新型コロナウイルスの感染拡大に備え、安倍総理大臣は2月27日、政府の対策本部で関係閣僚に対し、緊急事態宣言を可能とする特別措置法の整備に向けた準備を進めるよう指示しました。

一部の野党から私権の制限に懸念も出る中、安倍総理大臣は、法案の早期成立を図るため、3月4日、野党5党の党首らと個別の会談を行い、協力を呼びかけました。

そして3月13日、新型コロナウイルス対策の特別措置法が参議院本会議で可決・成立。

東京都内などで感染者が急増する中、政府は3月26日、特別措置法に基づく「対策本部」を設置しました。

そして、2日後の3月28日の対策本部で、政府などが取り組む全般的な方針を盛り込んだ「基本的対処方針」を決定し、緊急事態宣言を行うための法律上の手続きが整いました。

緊急事態宣言をめぐって、政府内では、経済への影響を考慮し、慎重に対応すべきだという意見が根強くありましたが、東京都の小池知事や大阪府の吉村知事ら自治体側や日本医師会などの医療関係者からは、宣言を出すよう求める声が強まりました。

4月に入り、東京都内の1日あたりの感染者数が100人を超え、政府内でも緊迫感が高まる中、安倍総理大臣は6日、新型コロナウイルス対策を担当する西村経済再生担当大臣、感染症の専門家などでつくる政府の「諮問委員会」の尾身茂・会長と会談し、状況の報告を受けました。

そして、4月7日に緊急事態宣言を出す考えを明らかにしました。対象地域は東京など7都府県、期間は5月6日までの1か月程度として、対策本部でもこうした方針を表明しました。

4月7日、諮問委員会が、東京都をはじめ7都府県を対象に緊急事態宣言を出すなどとした政府の方針は妥当だとする見解を示したことを踏まえ、安倍総理大臣は、衆参両院の議院運営委員会に出席して政府の方針を説明。夕方の対策本部で、宣言を決定しました。安倍総理大臣は記者会見し、人との接触機会の7割から8割削減を目指すとして、7都府県の住民に対し、外出を自粛するよう呼びかけました。また、政府は、臨時閣議で緊急経済対策を決定しました。

緊急事態宣言の発出を受け、東京都の小池知事が4月10日、休業への協力要請を行う具体的な業態などを公表。都は当初、百貨店やホームセンター、理髪店などにも要請を行う考えでしたが、政府との調整を踏まえ、対象には含めないことになりました。

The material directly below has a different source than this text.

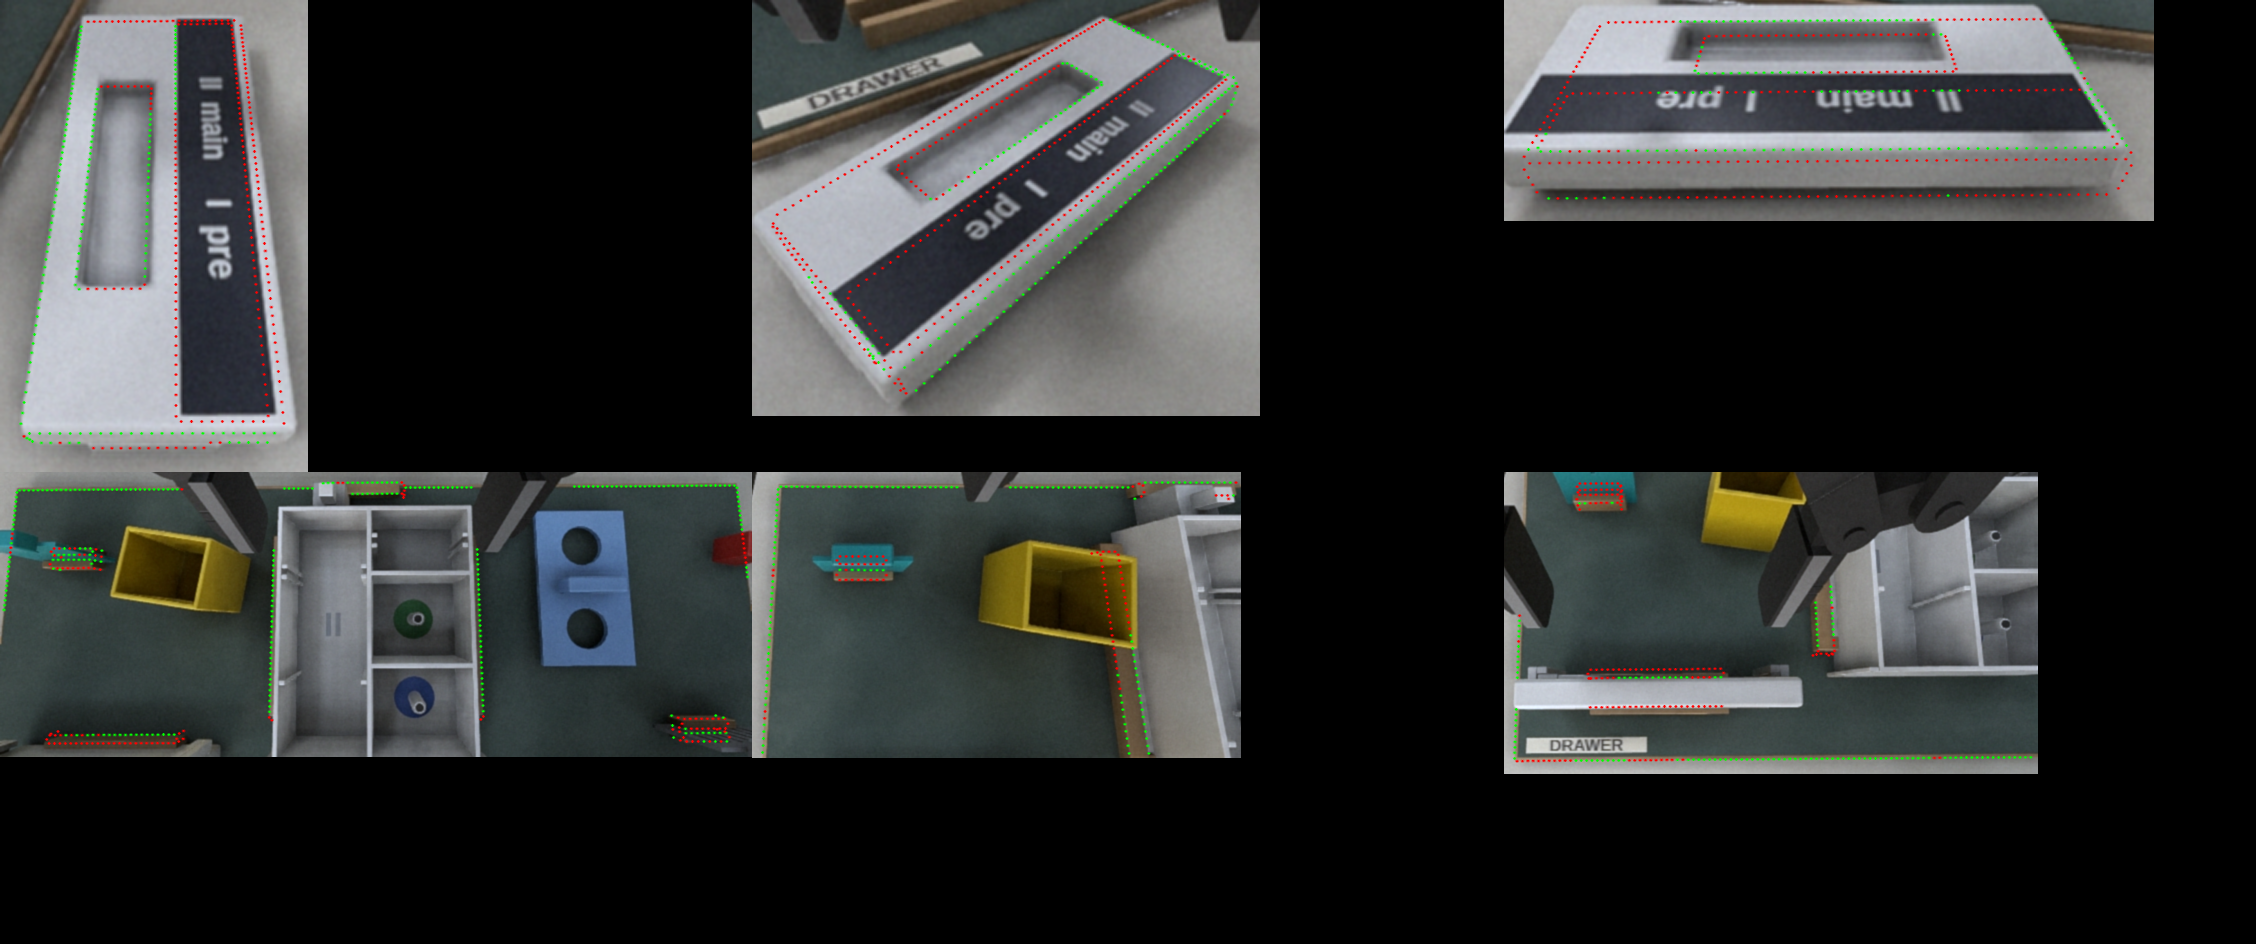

緊急事態宣言の対象となった7都府県以外でも感染拡大が続き、愛知県などが独自の緊急事態宣言を行う中、安倍総理大臣は4月16日の対策本部で、宣言の対象地域を全国に拡大することを決定。翌日の記者会見で、大型連休に向け、都市部から地方への移動を自粛するよう重ねて呼びかけました。

4月29日の参議院予算委員会で安倍総理大臣は、現状でも新規の感染者数の増加が続いているとした上で、「5月6日に『緊急事態が終わった』と言えるかどうかは、依然、厳しい状況が続いていると思う」と述べ、全面的な解除は難しいという認識を示しました。

そして、5月1日、対象地域を全国としたまま、1か月程度延長する方針を明らかにしました。

安倍総理大臣は、5月3日、西村経済再生担当大臣や加藤厚生労働大臣と会談し、宣言の期間を5月31日まで延長することで政府の諮問委員会に諮る方針を決めました。また、延長にあたって、特に重点的な取り組みを進める「特定警戒都道府県」に新たな県は追加しない方針も固めました。